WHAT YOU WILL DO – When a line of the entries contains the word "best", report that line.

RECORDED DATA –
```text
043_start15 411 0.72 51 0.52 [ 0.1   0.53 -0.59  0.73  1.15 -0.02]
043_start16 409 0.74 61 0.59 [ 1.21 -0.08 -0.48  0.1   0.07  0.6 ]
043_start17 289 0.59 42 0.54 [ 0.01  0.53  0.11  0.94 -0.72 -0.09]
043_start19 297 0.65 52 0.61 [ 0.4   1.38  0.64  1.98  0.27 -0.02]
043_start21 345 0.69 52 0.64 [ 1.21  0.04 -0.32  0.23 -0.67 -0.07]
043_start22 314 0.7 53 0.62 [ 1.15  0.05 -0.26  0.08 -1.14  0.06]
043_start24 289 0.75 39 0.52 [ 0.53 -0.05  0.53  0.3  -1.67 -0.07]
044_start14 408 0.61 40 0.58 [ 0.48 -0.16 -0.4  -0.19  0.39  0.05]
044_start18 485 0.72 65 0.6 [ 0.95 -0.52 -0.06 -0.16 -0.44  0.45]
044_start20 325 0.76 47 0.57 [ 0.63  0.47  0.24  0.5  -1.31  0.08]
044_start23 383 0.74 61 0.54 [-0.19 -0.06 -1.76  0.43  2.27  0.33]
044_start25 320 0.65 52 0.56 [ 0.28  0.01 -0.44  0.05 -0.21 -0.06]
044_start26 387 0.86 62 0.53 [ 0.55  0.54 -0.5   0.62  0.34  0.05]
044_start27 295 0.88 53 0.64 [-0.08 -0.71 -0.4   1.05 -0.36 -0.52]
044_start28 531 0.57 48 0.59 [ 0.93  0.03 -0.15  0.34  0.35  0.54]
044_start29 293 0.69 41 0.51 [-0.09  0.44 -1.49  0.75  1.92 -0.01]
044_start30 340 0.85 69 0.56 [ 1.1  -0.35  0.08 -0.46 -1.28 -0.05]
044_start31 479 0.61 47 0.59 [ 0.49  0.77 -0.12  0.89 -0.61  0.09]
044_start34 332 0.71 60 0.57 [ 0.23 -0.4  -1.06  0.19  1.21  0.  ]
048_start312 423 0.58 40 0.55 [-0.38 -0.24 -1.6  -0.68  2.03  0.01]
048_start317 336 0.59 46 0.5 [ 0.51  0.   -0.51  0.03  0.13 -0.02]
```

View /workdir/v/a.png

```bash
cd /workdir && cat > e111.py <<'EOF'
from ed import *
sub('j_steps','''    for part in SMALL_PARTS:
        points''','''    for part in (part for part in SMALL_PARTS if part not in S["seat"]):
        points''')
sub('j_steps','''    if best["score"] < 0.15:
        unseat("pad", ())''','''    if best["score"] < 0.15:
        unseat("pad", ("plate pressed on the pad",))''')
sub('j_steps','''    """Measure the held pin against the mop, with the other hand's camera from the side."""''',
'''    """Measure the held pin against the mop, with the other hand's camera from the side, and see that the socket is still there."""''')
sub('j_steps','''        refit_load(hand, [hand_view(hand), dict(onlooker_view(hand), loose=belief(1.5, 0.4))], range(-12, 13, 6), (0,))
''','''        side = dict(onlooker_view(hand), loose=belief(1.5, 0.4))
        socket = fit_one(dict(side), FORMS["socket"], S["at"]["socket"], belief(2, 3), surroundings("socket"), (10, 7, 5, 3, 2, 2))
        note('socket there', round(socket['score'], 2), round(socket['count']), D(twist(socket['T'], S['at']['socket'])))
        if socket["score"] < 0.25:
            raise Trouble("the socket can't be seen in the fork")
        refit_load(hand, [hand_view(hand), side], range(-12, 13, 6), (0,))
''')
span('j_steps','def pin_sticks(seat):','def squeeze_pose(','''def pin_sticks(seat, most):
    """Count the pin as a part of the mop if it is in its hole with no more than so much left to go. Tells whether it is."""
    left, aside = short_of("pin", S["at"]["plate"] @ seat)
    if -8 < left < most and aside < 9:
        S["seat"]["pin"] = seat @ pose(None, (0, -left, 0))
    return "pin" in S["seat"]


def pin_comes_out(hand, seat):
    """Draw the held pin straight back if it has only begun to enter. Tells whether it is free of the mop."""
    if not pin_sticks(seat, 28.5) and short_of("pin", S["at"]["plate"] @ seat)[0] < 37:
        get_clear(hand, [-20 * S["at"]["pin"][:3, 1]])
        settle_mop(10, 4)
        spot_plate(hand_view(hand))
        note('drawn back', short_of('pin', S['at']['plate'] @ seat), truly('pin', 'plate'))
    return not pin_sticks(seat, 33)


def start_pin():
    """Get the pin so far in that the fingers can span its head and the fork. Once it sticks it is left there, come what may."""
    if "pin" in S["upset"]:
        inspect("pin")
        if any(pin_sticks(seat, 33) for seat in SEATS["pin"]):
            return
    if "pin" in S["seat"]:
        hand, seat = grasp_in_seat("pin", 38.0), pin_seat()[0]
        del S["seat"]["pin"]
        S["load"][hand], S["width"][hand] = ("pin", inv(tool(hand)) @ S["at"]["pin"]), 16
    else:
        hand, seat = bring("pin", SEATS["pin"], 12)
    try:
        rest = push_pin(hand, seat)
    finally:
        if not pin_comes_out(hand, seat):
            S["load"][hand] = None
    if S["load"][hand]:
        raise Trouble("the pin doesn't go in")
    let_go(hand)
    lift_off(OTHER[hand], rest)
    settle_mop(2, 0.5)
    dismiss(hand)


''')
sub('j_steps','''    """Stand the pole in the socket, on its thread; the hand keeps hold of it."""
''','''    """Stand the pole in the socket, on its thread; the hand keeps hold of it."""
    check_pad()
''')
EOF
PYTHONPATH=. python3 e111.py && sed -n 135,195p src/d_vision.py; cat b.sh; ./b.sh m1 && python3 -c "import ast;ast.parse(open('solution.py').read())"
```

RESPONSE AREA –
sub('j_steps','''    if best["score"] < 0.15:
        unseat("pad", ())''','''    if best["score"] < 0.15:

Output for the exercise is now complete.